Allons donc chez les pauvres « juifs noirs, » qui se prétendent arrivés de Judée quelques siècles avant les blancs, mais que les blancs affirment avec dédain n’être que d’anciens parias, convertis par leurs prédications.

Un peu plus basanés que leurs voisins, ceux-ci, il est vrai, mais pas « noirs, » tant s’en faut, et paraissant être en réalité des métis d’Indiens et d’Israélites. Ils s’empressent à me recevoir. Leur synagogue ressemble beaucoup à sa rivale, moins riche toutefois, sans la belle colonnade de cuivre, et, surtout, sans le merveilleux pavage en porcelaine de Chine. On y célèbre, à cette heure, un office pour des enfans, qui sont là tous, le nez plongé dans leurs livres, à se dandiner sur place comme des ours, — ce qui est la manière du rite mosaïque. Le rabbin me fait d’amères doléances sur la fierté des rivaux de la rue proche, qui ne veulent jamais consentir à contracter mariage, ni même à frayer avec ses paroissiens. Et pour comble, me dit-il, le grand rabbin de Jérusalem, à qui on avait adressé une plainte collective, le priant d’intervenir, s’est contenté d’émettre, en réponse, cette généralité plutôt offensante : « Pour nicher ensemble, il faut être des moineaux de même plumage. »

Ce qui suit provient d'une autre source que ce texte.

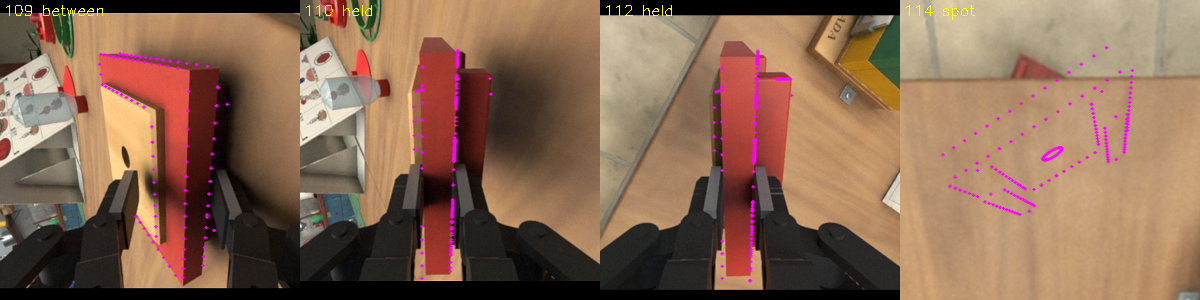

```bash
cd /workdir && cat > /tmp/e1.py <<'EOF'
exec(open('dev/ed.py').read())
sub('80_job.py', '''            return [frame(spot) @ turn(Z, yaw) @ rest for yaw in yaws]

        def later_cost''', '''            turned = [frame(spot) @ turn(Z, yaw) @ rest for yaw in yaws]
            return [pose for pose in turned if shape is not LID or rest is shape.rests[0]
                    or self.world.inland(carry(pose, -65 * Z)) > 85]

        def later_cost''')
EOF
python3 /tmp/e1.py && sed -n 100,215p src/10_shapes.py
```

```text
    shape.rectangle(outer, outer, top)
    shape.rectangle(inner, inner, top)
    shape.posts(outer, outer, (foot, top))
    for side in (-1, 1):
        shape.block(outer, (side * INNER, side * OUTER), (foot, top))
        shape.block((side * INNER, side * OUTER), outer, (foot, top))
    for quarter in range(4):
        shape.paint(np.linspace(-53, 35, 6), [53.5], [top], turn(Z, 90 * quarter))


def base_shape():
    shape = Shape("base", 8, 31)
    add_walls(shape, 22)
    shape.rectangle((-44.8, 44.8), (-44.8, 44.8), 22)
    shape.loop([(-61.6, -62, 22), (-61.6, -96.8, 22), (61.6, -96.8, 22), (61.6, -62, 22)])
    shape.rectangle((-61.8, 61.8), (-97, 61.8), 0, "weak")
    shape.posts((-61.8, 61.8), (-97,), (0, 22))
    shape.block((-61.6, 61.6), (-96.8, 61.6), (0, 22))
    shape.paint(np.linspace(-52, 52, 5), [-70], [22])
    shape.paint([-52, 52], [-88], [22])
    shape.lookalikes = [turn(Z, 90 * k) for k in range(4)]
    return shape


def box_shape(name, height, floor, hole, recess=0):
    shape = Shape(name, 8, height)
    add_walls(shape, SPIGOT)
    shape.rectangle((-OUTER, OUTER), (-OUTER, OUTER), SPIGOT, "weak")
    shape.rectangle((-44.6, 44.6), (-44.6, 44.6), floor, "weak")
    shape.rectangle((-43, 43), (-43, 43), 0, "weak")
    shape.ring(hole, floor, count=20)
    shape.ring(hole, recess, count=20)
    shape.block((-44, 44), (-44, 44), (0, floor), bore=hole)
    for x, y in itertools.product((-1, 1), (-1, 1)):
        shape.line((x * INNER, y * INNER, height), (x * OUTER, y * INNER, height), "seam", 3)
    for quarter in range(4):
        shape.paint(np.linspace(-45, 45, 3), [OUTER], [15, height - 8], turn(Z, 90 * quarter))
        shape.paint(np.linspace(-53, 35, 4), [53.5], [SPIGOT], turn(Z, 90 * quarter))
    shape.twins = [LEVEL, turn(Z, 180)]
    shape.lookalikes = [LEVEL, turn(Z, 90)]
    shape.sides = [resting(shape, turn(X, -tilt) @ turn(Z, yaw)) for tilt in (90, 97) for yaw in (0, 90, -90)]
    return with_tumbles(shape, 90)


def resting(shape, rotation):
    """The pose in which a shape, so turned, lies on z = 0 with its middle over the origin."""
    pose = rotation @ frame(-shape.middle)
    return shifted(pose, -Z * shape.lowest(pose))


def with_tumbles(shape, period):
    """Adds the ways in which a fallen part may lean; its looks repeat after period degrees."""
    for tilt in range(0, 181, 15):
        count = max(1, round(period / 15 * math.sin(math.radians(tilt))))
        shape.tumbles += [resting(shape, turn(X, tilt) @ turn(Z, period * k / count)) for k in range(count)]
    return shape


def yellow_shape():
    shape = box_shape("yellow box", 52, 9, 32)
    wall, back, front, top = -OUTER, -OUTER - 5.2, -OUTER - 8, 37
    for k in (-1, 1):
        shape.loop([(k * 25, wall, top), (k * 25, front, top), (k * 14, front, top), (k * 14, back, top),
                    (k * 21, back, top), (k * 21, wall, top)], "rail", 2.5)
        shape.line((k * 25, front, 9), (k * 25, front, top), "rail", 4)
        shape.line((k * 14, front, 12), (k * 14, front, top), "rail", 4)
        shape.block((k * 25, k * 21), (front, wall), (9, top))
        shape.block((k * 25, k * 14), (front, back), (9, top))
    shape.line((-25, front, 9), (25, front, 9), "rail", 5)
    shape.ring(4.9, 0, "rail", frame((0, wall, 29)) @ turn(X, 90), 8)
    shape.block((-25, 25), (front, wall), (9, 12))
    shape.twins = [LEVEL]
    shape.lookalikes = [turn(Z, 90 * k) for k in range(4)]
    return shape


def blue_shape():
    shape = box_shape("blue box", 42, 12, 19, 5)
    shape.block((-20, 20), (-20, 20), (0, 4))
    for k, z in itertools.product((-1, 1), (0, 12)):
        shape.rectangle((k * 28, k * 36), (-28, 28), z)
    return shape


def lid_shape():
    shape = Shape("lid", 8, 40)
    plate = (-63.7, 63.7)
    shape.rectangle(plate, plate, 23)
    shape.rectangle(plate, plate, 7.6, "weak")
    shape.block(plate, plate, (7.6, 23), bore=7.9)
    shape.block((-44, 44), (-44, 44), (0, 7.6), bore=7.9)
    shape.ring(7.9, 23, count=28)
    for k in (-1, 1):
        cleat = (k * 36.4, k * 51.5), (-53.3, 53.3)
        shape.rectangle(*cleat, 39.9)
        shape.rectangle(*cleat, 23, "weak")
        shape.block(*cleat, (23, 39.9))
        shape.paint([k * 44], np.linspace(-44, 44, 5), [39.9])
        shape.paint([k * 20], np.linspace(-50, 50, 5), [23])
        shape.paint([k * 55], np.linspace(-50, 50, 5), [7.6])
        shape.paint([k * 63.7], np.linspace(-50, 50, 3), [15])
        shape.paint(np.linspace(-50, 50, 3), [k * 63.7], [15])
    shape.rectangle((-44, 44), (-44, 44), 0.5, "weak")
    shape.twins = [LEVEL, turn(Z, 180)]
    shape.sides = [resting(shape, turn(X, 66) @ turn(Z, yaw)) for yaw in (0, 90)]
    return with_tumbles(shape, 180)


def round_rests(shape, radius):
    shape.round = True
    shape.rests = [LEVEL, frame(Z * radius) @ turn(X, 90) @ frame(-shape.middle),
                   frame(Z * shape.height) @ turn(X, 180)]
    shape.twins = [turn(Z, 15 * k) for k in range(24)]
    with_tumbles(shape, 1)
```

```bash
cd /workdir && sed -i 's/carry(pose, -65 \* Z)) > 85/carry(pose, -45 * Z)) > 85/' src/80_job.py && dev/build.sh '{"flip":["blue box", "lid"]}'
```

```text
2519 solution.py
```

Ce temple à la coupole de cuivre, aux murs de granit, aux toits de chaume, aperçu d’abord du haut de la synagogue, est l’un des plus primitifs et des plus farouches de toute cette côte ; d’ailleurs si impénétrable, il va sans dire, que l’on ose à peine m’en laisser approcher. Dans la cour accablée de soleil, vide, lugubre, entre les granits ardens, se dressent d’étranges objets de fer et de bronze, espèces de torchères à branches multiples, rongées par l’oxyde, depuis des siècles, sous le ruissellement des orages.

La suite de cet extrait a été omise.